Но был еще и третий друг, которого он любил нежнее и сильней первых двух, – худой молчаливый подросток чуть постарше, его звали Валя Леше. Он жил с вдовым отцом в скромном уединенном доме и писал музыку, учась и не учась. Но то, что он писал, было насыщено такой глубиной и недетской мощью, что Алексей Федорович всегда говорил, что ему словно пришлось прикоснуться к эманации какого-то бетховенского духа.
Если спросить, что дал конкретно каждый из трех друзей, ответить было бы трудно, но это общение стало важным пластом в художественном формировании Алексея Козловского: разбудило критическое отношение к творчеству, сознательный подход к искусству.
Был еще один эпизод в жизни тех дней, который, несмотря на свою краткость, имел большое нравственное влияние на формирование критического взгляда на самого себя. В один из дней Алексей Федорович ждал в консерватории прихода на урок Яворского и что-то играл. Отворилась дверь, и застенчиво и робко вошел человек. Он был бедно одет, на зеленом поношенном френче ярко выступали синие пятна выцветших подмышек. Человек сказал, что он слышал о нем, и спросил, не мог бы Козловский сыграть ему какое-нибудь свое сочинение. Как баловень судьбы, мальчишка охотно стал играть, несколько снисходя к застенчивому посетителю.

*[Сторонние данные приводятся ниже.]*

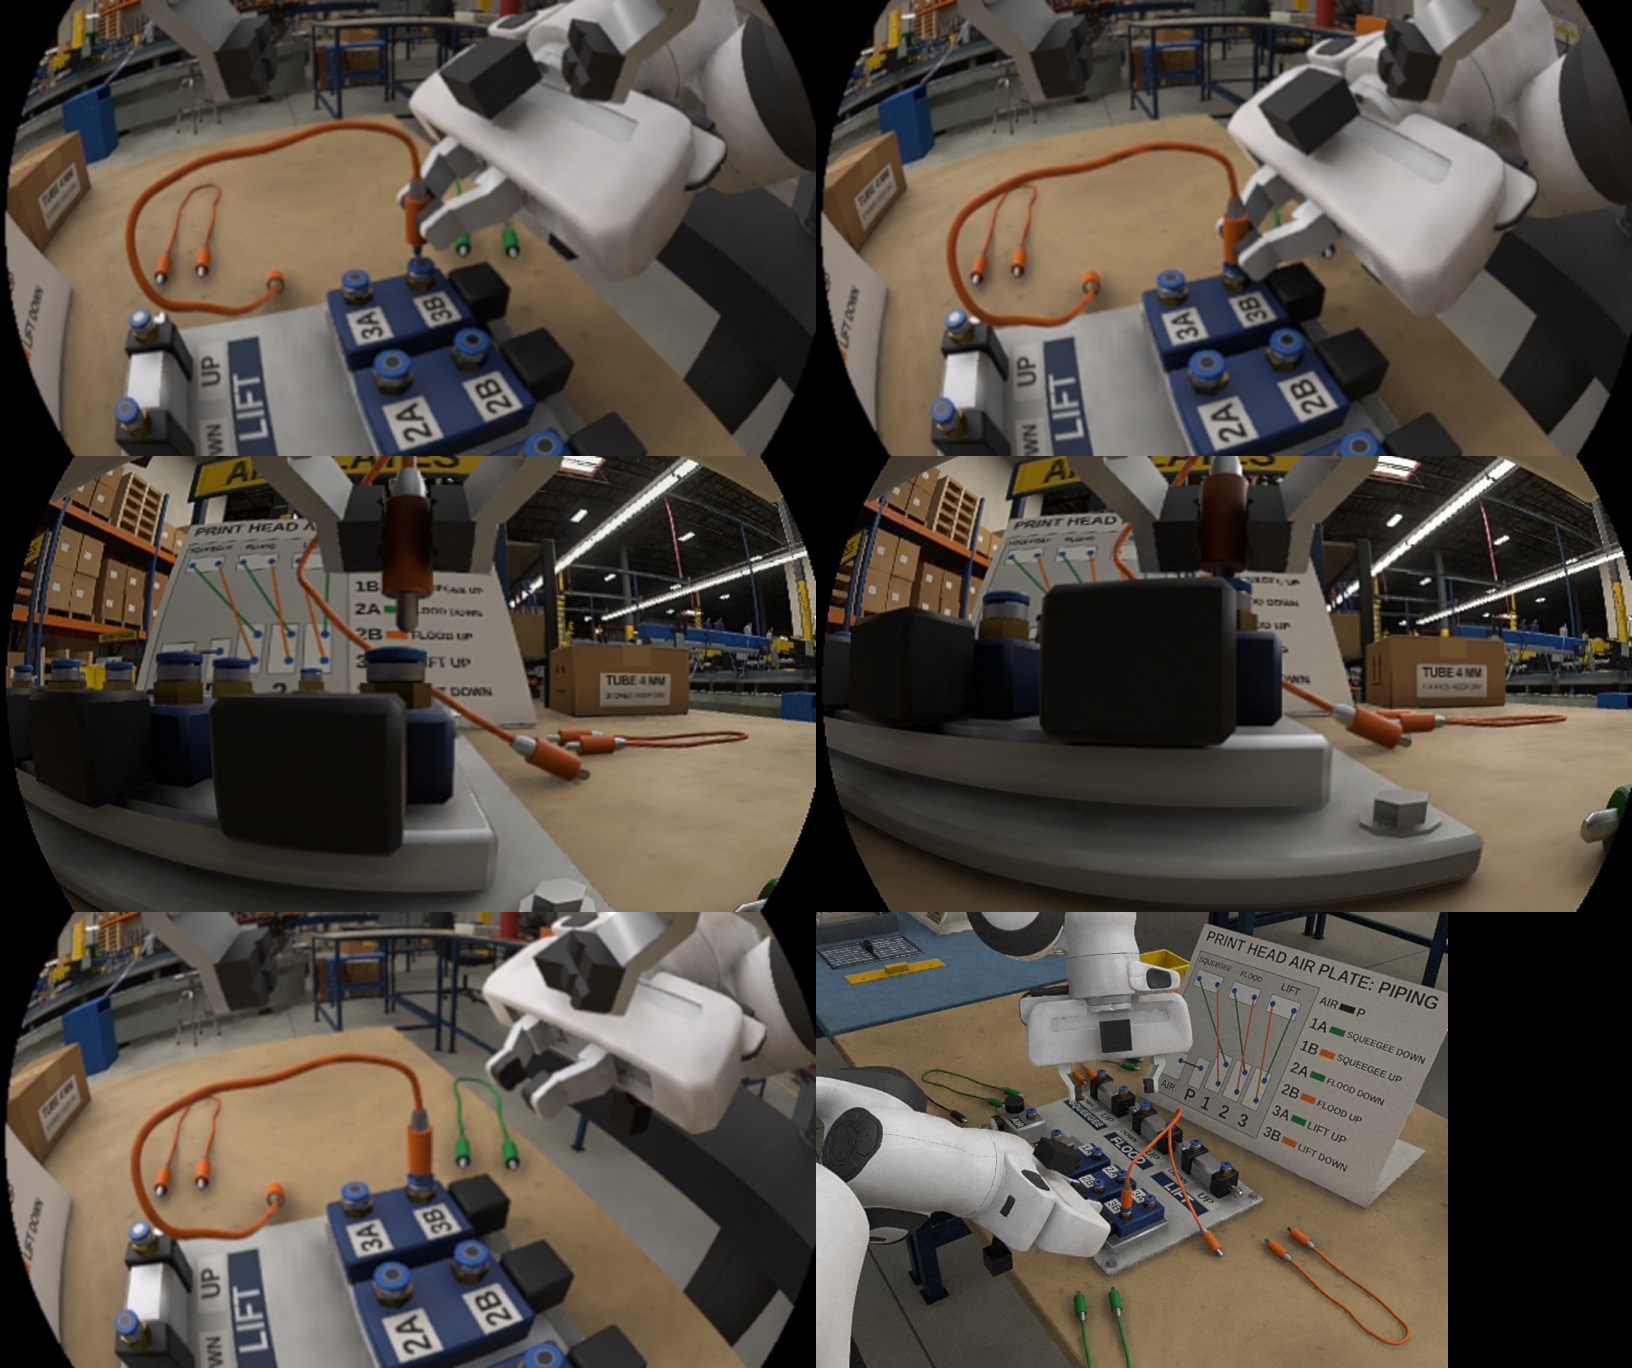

Алексей Федорович не сразу узнал, что это был Николай Дмитриевич Леонтович, и с запоздалым стыдом вспоминал свою «раскованность» и не мог себе простить, что он глядел на гениального художника, ничего у него не расспросил и не узнал. Хоровое письмо Леонтовича уникально и неповторимо. Он нес в себе то, что было в Мусоргском и то, что ни с чем не спутаешь. Потом всю дальнейшую жизнь Алексей Федорович избегал показывать свои сочинения не только малознакомым людям, но даже друзьям. Так появилось свойство характера, отличавшее его от многих композиторов и поэтов.
Поющие селения Украины
Жить в Киеве становилось всё сложней и трудней. У Козловских дома уже давно недоедали. В спальню матери при обстреле Киева влетел петлюровский снаряд, всё искорежил и уничтожил почти все носильные и теплые вещи. Занятия в гимназии прекратились, так как ее занимали то госпитали, то военные части. Город переходил из рук в руки, стало по-настоящему голодно, и семья замерзала.